The precision of a real sketch is directly arrived at according to the general climate of the day. We know that the secretary of state, reports on alcohol, dope, and polio vaccine, and the trends of general hope or collective malevolence can and must intervene in the making of a sketch. Even when only the size of a thumbnail, the sketch cannot avoid submitting to these factors. Line, of course, participates to the utmost degree. But the motions of the hand must come from much further up than the elbow. Line will alter its course as it proceeds, according to what the ticker tape of these combined portents says from minute to minute. Do not use calligraphic barrel rolls in combat. They are not organic. Do not gun the engine when you don't know what else to do.

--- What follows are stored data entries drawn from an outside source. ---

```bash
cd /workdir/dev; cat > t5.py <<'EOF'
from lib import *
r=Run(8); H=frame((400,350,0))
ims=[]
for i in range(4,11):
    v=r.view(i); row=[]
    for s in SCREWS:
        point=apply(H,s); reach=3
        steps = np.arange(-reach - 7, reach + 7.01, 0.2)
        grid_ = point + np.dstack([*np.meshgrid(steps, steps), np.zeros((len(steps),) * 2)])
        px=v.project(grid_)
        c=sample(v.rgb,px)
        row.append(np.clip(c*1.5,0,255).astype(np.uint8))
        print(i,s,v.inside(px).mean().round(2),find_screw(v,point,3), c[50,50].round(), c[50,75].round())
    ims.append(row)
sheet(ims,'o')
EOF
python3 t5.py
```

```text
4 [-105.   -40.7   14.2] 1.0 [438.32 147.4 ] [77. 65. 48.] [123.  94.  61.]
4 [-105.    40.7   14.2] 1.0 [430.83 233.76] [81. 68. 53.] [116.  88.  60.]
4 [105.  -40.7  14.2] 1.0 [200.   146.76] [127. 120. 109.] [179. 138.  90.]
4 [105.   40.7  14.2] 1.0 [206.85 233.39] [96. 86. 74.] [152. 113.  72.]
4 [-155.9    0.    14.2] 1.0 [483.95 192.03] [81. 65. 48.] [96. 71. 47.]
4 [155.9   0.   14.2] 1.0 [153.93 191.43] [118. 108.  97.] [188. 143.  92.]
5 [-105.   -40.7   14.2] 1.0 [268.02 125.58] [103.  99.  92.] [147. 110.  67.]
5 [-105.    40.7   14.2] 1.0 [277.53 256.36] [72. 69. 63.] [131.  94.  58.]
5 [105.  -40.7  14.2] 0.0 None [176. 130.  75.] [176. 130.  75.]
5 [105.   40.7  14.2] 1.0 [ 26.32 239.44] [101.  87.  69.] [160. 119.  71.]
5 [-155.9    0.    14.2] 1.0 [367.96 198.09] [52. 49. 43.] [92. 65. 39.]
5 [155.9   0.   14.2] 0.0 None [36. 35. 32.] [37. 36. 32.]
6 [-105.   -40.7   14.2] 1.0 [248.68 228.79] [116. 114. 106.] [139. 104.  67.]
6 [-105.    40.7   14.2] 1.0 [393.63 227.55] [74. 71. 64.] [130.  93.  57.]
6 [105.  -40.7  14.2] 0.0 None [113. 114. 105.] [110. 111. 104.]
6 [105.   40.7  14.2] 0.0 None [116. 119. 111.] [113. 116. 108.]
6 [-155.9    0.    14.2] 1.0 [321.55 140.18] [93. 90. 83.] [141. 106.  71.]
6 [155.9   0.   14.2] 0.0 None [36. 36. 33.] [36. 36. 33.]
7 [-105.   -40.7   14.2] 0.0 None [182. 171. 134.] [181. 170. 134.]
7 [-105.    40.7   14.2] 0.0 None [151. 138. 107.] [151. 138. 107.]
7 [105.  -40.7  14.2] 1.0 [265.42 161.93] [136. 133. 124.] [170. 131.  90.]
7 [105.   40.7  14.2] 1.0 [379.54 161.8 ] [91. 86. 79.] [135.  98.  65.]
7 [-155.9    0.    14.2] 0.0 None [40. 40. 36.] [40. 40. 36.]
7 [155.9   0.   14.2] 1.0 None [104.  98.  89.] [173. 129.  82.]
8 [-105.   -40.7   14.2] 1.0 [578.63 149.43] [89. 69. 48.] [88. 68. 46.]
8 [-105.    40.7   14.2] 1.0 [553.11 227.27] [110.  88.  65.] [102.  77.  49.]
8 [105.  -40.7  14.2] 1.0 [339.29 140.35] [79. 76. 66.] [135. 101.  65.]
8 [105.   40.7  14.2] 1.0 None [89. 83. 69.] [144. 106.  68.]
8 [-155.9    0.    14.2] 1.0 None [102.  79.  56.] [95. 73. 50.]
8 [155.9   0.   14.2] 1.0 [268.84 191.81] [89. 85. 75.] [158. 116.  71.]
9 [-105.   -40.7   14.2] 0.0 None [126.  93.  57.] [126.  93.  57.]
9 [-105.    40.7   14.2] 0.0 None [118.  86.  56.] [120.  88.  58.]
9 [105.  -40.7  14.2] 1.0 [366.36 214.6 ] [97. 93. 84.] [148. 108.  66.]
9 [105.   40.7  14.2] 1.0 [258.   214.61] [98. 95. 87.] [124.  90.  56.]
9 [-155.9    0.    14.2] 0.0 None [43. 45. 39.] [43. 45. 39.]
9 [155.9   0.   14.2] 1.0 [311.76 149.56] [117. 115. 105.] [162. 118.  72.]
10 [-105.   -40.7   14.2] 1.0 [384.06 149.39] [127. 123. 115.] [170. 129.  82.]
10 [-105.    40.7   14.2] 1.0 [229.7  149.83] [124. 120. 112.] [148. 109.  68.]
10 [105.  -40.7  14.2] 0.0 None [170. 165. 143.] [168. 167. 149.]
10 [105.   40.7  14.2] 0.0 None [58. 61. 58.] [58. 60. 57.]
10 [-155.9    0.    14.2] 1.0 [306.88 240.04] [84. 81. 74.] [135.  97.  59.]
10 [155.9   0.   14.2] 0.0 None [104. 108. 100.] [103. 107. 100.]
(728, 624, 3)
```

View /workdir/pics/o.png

If true to its mission or fate the sketch will be from day to day catastrophic or hopeful, stampeded or united, explosive and equivocal ( as in baroque art), or formal and adamant against calamity (as in classical art). Only one rule can be safely followed in its execution: be prepared not to do at all today what you did yesterday.


Grunewald’s Secret System, or "How to Draw at Home through Correspondence":


The rock the belly the toad the hand

A webbed and pronged world appear

The eye can summon and disband

Through a crystal tear.


Withal, I never seem to have time enough to do what I wish. The day is never long enough, and daylight slow to come. I love black, but the best blacks with the most meaning can be done only in full light of day -- noontime blacks. Dark vision demands its own clarity. I am never agitated in executing forms, but travel rather as if the terrain of the paper was land-mined. When this journey is completed, a drawing is born.


END


 If you are an artist, read at your own risk. You may find yourself challenged to perform beyond your ability.


Here is an essay -- a manifesto? -- written by Frederico “Rico” Lebrun for his book Drawings, published by the University of California Press, 1961.


The feared, respected and beloved Professor Barry Schactman introduced his sophomore drawing students to Rico Lebrun’s work and words in the dreaded Figure Structure classes at what was once called the School of Fine Art, Washington University, St. Louis.


“On Drawing” has been my creative bible ever since, though I confess, I have failed to live up to its admonishments.


Forgive me, Rico -- and Barry -- for I have sinned.